El principe de la bachata will be melting corazones with his sweet voice and flirtatious ways this Sunday at the Fillmore Miami Beach for his Soy el Mismo tour.

But first, la estrella de pop took some time out of his crazy schedule last week to chat with Crossfade. Here's what he had to say about his latest album, crazy fanáticas, and the story behind his moniker.

See also: Prince Royce on Macking It to the Ladies: "You Gotta Have That Game On Point"

Crossfade: So where are you calling from now?

Prince Royce: From my home in Miami. It's my first day home in a long time.

Must be an awesome feeling. Pretty soon, you'll be back for your show at the Fillmore, but before we get to that, I guess I'll go back to the start. How'd you get involved with music?

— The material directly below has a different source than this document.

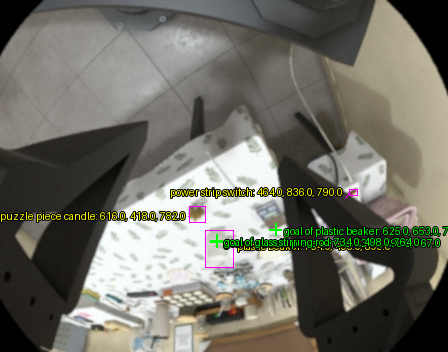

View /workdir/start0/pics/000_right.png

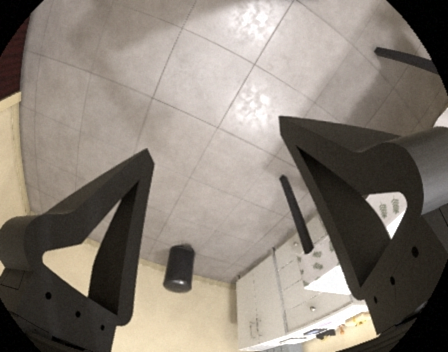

In high school, I was all over the first Usher album. He had the song, "You Remind Me." That's when I got obsessed with music in general. I grew up in the Dominican Republic. I would hear salsa, reggaeton, hip-hop, but it was Usher that really got me into it. I really identified with it. It was urban, romantic, clean cut. I was just a fan of it. At about 14, I joined the poetry club in school. That's when I got into writing, and at 15 I wrote my first song. After 15 is when I started truly recording and writing songs from my computer.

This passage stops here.